BACKGROUND: Researchers often rely on trial participants to self-report clinical outcomes (for example, fractures, re-operations). Little information exists as to the ‘accuracy’ of participant-reported clinical outcomes, particularly in randomised controlled trials (RCTs). To help address this evidence gap, we report four case studies, nested within different RCTs where participant-reported clinical outcome data were compared with those reported by clinicians or extracted from medical notes. METHODS: Four publicly-funded RCTs with different methods of verifying participant-reported outcomes were identified. In KAT, the participants were asked about hospital admissions for any reason. Where it was thought to be relevant to the trial knee, further information was sought from the lead surgeon at the admitting site to confirm whether or not the admission was relevant to the trial knee. In REFLUX, participants were asked about hospital admissions for any reason. For participants who reported a re-operation, further information was sought from the lead surgeon at the admitting site to confirm this. In RECORD, participants were asked three questions regarding broken bones. Where low-trauma fractures were reported, clinical verification was sought, initially from the research nurse at the site. In CATHETER, participants were asked about urinary tract infections (UTIs), and a prescription of antibiotics was provided for the treatment of UTIs following urethral catheterisation. The GPs of those who reported a UTI were contacted to confirm that an antibiotic prescription had been issued for the suspected UTI. RESULTS: In KAT, 397 of 6882 (6%) participant-reported hospital admissions were confirmed as relevant to the trial knee.
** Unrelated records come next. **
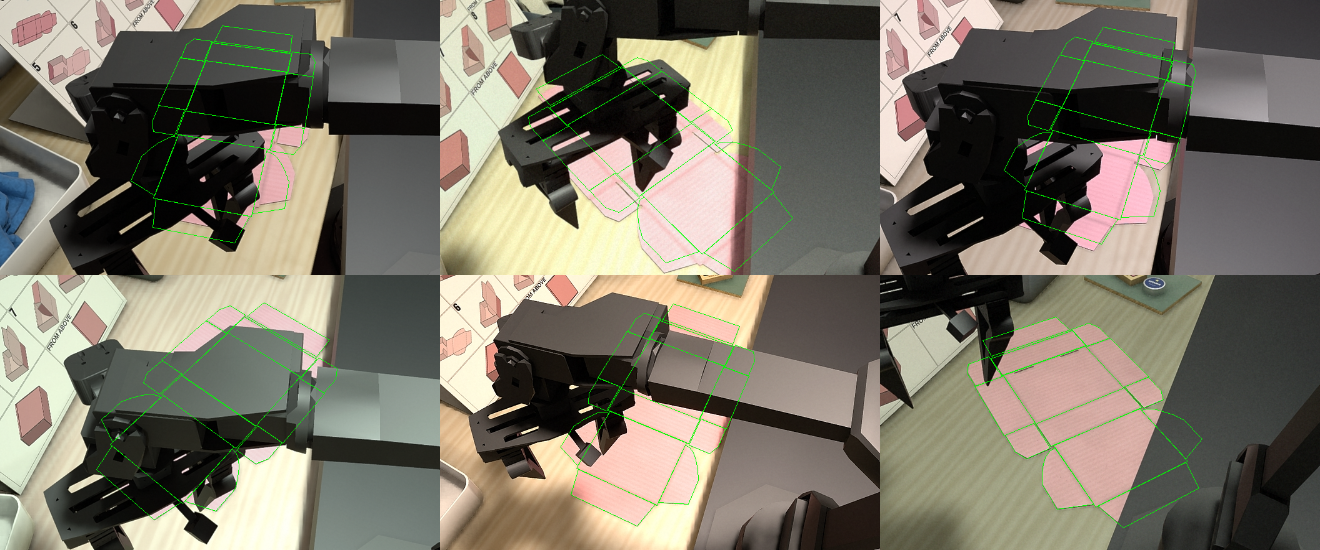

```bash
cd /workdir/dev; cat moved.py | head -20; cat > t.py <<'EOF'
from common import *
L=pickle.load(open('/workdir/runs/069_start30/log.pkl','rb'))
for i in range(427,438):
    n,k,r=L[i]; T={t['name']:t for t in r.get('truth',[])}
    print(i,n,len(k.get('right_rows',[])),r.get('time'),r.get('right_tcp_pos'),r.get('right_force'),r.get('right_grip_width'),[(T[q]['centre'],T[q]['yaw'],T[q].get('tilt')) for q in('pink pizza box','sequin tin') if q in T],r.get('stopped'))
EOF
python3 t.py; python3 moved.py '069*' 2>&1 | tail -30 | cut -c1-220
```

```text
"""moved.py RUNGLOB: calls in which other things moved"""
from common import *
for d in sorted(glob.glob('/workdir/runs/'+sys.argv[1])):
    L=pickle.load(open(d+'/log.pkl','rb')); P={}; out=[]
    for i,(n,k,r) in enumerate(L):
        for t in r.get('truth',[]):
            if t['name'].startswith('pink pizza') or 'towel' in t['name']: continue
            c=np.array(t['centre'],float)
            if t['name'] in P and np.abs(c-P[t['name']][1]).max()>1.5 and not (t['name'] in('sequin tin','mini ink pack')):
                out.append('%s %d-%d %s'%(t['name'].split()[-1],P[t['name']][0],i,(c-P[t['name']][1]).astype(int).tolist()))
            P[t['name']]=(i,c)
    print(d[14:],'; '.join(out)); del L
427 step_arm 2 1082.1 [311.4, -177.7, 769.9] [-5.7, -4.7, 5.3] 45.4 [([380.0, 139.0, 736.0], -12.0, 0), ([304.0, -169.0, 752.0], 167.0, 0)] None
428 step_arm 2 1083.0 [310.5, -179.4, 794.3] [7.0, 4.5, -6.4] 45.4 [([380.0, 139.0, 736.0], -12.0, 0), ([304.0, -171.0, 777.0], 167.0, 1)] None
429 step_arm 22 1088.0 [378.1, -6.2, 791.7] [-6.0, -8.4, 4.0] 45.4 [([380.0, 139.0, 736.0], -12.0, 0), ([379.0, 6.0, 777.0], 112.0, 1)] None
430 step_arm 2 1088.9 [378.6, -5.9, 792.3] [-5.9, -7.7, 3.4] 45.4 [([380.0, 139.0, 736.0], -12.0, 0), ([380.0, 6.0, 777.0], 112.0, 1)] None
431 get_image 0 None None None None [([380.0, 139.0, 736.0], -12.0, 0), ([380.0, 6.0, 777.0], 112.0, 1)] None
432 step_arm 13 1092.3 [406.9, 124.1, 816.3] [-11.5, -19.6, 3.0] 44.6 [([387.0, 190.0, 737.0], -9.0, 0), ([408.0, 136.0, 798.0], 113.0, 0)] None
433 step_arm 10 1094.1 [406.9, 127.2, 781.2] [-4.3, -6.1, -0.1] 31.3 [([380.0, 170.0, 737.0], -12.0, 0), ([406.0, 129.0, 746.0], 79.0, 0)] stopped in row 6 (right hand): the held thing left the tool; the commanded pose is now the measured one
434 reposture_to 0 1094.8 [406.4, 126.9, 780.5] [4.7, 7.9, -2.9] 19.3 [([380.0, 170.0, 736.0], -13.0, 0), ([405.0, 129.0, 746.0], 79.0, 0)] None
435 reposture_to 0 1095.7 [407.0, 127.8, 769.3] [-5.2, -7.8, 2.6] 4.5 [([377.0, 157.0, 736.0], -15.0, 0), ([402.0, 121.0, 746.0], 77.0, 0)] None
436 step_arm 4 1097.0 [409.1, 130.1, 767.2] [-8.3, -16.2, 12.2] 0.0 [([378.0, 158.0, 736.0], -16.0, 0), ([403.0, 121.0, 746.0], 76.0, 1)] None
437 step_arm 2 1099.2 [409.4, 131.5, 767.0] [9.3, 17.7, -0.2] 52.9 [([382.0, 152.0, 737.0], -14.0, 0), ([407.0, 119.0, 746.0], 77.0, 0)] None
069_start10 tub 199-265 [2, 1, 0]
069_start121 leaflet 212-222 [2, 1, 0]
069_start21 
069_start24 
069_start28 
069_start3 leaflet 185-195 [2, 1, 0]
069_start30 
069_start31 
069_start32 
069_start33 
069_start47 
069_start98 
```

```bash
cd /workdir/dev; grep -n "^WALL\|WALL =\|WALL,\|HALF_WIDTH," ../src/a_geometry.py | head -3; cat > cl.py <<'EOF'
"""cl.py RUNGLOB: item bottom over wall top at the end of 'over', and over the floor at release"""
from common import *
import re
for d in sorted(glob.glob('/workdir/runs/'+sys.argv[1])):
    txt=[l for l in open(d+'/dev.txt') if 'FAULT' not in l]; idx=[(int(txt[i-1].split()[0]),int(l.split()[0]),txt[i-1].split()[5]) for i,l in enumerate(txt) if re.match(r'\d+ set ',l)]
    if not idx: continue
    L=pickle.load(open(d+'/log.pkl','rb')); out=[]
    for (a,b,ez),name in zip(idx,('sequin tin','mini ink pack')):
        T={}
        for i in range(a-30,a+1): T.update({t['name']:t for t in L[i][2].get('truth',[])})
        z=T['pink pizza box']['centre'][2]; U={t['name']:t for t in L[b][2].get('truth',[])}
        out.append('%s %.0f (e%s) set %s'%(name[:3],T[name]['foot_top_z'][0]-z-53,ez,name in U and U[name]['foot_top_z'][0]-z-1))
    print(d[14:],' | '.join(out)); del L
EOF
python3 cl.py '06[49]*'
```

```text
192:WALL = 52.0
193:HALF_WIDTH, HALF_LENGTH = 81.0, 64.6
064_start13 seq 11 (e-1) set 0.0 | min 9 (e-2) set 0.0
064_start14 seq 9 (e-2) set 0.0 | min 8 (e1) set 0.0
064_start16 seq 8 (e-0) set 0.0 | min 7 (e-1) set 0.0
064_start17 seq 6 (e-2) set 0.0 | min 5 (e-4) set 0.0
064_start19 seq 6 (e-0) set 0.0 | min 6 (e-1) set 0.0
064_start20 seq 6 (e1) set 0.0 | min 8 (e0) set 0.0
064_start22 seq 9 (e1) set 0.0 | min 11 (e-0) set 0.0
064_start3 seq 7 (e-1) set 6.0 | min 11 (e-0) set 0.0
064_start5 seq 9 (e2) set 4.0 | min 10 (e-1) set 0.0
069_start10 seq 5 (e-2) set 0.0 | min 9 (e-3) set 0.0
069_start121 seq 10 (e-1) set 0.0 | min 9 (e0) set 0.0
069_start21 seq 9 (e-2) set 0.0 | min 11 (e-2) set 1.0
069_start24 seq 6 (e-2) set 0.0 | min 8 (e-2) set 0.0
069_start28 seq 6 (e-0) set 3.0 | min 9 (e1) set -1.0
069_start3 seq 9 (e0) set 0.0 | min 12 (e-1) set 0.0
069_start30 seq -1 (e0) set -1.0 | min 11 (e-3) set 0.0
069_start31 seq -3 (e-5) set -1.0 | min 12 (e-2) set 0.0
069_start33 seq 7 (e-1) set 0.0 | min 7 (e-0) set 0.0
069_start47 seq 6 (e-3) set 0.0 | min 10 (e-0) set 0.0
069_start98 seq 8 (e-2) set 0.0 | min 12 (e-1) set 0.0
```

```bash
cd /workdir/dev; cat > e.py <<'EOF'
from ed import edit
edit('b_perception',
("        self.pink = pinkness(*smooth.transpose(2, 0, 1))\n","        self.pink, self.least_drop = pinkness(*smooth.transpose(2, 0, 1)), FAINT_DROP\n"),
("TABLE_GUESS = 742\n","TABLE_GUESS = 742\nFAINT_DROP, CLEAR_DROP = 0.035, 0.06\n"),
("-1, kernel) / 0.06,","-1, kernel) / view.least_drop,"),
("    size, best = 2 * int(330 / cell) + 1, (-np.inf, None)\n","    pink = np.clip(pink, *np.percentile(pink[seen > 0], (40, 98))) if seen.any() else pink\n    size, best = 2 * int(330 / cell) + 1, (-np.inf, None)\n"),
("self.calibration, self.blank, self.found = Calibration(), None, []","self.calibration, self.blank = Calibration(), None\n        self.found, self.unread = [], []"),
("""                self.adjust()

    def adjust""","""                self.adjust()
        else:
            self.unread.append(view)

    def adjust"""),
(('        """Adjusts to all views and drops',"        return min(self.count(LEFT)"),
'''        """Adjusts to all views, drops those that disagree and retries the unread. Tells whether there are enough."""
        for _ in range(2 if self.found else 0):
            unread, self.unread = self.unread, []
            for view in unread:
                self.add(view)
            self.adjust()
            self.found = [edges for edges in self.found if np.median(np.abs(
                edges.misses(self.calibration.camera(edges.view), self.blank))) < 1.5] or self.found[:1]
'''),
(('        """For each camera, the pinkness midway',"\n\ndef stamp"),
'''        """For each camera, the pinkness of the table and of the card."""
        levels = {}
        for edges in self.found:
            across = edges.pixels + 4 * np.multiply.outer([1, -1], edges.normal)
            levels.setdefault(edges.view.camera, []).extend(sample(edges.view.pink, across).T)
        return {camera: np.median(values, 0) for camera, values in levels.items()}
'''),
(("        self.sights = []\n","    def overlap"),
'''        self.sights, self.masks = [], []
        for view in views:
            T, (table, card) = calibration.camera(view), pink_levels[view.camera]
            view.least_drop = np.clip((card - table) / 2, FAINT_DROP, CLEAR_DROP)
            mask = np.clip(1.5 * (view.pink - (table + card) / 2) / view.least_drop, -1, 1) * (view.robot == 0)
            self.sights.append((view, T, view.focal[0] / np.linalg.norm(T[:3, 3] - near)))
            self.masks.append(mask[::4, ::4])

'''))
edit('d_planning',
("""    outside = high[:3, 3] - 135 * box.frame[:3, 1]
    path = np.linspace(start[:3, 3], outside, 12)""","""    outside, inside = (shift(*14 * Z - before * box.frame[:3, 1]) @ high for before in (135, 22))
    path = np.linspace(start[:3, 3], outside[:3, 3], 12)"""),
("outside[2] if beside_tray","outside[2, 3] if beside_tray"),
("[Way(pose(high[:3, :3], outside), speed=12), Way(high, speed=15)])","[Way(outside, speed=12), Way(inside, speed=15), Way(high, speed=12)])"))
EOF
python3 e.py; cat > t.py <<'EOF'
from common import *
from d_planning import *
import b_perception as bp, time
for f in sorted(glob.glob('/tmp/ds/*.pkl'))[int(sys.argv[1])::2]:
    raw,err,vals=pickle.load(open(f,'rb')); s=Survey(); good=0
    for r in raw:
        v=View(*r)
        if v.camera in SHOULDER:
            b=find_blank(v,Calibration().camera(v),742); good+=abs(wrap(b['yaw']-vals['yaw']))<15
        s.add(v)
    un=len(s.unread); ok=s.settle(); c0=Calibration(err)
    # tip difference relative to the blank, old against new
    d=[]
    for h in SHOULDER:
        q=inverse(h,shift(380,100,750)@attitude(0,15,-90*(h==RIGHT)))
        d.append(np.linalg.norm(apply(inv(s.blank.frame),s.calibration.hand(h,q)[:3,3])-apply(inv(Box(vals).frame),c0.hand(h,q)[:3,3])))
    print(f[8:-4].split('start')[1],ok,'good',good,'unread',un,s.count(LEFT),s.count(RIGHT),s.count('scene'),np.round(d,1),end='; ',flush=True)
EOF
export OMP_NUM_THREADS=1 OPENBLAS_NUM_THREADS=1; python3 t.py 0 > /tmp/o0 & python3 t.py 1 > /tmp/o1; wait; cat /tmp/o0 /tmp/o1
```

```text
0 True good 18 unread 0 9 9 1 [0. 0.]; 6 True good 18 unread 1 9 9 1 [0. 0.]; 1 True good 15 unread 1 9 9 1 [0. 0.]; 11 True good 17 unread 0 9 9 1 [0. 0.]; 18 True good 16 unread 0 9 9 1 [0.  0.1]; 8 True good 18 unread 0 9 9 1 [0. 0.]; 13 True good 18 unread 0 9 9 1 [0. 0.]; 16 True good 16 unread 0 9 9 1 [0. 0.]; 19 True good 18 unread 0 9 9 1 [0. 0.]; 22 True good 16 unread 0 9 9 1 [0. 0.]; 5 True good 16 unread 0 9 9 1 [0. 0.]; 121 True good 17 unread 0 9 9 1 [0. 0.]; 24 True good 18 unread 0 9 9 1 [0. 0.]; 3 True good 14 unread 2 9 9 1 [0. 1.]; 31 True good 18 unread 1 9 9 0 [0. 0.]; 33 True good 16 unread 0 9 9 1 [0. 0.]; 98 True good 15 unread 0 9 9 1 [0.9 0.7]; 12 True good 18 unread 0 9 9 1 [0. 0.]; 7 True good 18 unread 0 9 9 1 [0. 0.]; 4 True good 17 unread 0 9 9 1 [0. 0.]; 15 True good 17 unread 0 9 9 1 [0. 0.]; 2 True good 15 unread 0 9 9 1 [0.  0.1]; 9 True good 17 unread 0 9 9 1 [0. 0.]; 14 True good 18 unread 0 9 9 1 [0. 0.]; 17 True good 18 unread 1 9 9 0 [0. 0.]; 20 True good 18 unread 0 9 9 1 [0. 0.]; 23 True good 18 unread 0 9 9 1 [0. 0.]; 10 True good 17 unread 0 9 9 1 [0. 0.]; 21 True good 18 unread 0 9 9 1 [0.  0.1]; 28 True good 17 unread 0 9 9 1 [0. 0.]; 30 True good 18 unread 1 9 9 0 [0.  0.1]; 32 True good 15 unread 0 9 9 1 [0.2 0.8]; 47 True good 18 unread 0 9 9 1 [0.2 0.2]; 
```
In REFLUX, 16 of 19 participants (84%) who appeared to have had a re-operation were confirmed as having had one. In RECORD, 473 of 781 (61%) fractures reported by participants were confirmed as being low-trauma fractures. In CATHETER, 429 of 830 participant-reported UTIs (52%) were confirmed as such by the GPs. CONCLUSIONS: We used different approaches in our verification of participant-reported outcomes in clinical trials, and we believe there is no one optimal solution. Consideration of issues such as what information is sought from participants, the phrasing of questions, whether the medical records are a true ‘gold standard’ and costs and benefits to the RCT may help determine the appropriate approach.